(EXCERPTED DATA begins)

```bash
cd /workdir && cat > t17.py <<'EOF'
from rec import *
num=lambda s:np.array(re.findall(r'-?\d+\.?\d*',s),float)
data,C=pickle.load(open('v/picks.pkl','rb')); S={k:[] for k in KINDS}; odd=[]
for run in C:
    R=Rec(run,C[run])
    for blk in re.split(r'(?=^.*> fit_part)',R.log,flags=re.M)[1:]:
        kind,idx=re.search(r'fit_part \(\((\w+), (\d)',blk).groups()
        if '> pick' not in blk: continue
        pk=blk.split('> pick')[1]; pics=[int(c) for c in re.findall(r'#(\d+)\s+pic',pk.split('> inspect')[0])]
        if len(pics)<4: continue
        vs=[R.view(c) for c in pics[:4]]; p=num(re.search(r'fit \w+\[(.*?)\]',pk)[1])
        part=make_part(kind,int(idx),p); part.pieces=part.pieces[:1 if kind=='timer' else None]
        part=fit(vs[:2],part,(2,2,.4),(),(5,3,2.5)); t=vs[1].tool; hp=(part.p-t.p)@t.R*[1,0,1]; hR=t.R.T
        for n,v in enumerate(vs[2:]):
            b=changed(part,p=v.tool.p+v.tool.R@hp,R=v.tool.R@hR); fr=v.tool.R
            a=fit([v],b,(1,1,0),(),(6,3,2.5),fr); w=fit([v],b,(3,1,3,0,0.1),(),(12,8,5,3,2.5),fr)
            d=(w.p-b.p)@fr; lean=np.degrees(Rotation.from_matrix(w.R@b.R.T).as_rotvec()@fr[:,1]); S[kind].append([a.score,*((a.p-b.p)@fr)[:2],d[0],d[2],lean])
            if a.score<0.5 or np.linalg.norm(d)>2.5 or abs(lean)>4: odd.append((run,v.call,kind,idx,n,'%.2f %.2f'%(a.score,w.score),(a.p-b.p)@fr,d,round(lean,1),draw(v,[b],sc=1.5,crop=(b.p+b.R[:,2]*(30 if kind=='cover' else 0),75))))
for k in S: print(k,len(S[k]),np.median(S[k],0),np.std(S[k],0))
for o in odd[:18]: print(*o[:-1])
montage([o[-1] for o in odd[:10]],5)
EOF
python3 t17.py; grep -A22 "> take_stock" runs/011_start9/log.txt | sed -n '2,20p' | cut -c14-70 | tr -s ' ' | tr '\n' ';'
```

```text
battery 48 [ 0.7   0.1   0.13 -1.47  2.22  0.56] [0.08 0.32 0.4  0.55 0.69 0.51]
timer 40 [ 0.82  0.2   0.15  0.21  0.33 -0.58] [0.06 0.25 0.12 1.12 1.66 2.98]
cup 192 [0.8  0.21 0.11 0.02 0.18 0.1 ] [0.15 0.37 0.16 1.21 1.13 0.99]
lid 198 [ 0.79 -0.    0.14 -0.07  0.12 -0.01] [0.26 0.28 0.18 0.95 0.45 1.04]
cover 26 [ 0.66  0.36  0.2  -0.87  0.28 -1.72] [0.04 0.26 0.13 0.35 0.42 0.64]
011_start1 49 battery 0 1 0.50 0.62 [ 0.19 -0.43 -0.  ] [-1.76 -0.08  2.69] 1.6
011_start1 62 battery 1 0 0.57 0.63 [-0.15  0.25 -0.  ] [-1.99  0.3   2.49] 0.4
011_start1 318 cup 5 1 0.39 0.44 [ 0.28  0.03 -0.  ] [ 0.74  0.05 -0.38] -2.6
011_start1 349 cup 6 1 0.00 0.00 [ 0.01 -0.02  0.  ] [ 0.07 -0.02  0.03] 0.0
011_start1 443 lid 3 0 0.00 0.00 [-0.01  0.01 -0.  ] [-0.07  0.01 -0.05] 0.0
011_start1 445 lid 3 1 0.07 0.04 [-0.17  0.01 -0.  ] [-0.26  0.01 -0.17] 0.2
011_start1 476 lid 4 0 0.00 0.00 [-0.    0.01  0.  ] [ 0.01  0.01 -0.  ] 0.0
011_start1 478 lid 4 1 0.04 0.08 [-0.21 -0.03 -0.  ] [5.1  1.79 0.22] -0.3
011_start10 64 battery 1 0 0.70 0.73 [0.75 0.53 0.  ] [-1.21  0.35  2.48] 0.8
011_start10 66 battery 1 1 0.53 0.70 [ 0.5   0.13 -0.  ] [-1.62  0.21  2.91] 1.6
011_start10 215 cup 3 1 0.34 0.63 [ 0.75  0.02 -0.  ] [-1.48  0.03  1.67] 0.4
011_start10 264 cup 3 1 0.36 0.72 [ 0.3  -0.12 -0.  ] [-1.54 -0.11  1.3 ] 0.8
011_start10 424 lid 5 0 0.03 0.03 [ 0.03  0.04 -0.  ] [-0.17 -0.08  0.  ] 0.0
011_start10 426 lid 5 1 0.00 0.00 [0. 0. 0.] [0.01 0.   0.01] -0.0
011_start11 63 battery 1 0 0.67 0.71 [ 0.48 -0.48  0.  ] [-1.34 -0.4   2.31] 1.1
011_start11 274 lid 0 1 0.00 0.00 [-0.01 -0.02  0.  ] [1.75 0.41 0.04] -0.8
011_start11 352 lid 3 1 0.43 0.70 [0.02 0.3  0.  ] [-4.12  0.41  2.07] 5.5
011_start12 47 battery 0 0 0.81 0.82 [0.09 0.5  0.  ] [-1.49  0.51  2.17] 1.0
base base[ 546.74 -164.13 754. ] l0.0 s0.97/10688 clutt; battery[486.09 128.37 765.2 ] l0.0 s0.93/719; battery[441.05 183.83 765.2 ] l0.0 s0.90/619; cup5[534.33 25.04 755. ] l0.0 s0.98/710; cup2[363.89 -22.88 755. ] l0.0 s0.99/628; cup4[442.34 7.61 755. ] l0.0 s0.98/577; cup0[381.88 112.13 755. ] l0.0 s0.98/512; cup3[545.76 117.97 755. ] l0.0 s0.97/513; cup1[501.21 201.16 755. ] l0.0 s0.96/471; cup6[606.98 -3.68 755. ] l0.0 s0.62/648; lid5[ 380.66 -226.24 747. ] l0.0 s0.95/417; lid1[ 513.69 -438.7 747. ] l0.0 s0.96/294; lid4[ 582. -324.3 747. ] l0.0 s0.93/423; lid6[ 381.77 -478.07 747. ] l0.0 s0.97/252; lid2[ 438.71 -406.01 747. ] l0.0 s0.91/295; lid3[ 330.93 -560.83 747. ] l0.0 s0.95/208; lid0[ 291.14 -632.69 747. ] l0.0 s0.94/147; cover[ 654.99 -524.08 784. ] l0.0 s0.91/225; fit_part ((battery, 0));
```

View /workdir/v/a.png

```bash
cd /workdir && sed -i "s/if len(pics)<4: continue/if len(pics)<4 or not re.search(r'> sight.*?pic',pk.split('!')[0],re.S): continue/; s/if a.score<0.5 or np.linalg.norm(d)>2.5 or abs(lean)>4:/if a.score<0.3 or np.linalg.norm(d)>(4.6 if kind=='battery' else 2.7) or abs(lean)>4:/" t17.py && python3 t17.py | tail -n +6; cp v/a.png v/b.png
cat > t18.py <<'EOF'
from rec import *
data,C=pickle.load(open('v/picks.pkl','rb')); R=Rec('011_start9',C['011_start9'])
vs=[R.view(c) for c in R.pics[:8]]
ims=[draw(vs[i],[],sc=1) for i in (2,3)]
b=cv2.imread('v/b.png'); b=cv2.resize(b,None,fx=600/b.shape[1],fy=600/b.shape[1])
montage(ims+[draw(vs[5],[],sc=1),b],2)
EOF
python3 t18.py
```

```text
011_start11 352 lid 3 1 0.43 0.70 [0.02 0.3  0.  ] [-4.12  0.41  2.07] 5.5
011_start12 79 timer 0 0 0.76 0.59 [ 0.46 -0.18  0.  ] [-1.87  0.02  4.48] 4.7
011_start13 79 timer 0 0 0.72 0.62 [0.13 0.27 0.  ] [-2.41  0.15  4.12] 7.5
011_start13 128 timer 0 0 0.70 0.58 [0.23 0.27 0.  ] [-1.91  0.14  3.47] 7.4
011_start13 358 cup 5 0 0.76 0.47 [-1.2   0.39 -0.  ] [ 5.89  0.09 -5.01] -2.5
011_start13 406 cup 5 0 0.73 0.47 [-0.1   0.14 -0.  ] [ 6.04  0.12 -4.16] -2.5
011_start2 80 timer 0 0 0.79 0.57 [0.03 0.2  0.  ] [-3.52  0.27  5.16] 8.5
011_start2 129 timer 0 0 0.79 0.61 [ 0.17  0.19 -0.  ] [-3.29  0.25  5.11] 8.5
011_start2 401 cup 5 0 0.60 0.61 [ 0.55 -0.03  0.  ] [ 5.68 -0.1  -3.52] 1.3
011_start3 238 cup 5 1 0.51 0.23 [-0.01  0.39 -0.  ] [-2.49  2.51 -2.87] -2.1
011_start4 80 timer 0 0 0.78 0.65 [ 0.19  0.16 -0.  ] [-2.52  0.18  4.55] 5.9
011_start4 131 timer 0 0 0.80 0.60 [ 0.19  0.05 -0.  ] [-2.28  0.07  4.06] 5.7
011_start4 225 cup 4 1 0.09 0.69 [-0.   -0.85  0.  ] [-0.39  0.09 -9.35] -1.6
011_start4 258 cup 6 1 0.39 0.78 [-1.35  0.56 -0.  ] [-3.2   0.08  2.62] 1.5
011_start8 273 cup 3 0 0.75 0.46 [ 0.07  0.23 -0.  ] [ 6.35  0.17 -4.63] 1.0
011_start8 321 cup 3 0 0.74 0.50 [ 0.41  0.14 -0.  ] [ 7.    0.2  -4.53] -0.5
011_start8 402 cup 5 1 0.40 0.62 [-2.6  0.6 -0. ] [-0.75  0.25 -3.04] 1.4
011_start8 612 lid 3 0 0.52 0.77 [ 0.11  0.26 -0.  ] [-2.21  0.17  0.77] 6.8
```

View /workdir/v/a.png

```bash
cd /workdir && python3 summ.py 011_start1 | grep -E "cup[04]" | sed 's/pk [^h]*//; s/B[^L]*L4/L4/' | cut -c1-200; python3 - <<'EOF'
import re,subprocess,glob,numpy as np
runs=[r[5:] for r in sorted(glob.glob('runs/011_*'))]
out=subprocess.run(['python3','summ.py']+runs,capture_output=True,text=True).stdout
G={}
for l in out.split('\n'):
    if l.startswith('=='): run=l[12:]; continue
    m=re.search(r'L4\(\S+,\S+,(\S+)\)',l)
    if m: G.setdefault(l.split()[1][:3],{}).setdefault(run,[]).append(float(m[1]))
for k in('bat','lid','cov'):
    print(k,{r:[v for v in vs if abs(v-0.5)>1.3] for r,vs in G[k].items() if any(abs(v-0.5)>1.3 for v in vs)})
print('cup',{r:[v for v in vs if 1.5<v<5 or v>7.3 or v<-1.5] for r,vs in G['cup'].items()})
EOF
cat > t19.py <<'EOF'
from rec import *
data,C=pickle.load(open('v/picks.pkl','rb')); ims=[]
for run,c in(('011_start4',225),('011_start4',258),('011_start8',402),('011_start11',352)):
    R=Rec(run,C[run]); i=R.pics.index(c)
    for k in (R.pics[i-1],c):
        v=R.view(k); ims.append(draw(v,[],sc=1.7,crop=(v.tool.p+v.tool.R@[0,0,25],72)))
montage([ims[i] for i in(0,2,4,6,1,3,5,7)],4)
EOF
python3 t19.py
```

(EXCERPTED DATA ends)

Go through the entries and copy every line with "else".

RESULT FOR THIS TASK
        part=make_part(kind,int(idx),p); part.pieces=part.pieces[:1 if kind=='timer' else None]
            if a.score<0.5 or np.linalg.norm(d)>2.5 or abs(lean)>4: odd.append((run,v.call,kind,idx,n,'%.2f %.2f'%(a.score,w.score),(a.p-b.p)@fr,d,round(lean,1),draw(v,[b],sc=1.5,crop=(b.p+b.R[:,2]*(30 if kind=='cover' else 0),75))))
cd /workdir && sed -i "s/if len(pics)<4: continue/if len(pics)<4 or not re.search(r'> sight.*?pic',pk.split('!')[0],re.S): continue/; s/if a.score<0.5 or np.linalg.norm(d)>2.5 or abs(lean)>4:/if a.score<0.3 or np.linalg.norm(d)>(4.6 if kind=='battery' else 2.7) or abs(lean)>4:/" t17.py && python3 t17.py | tail -n +6; cp v/a.png v/b.png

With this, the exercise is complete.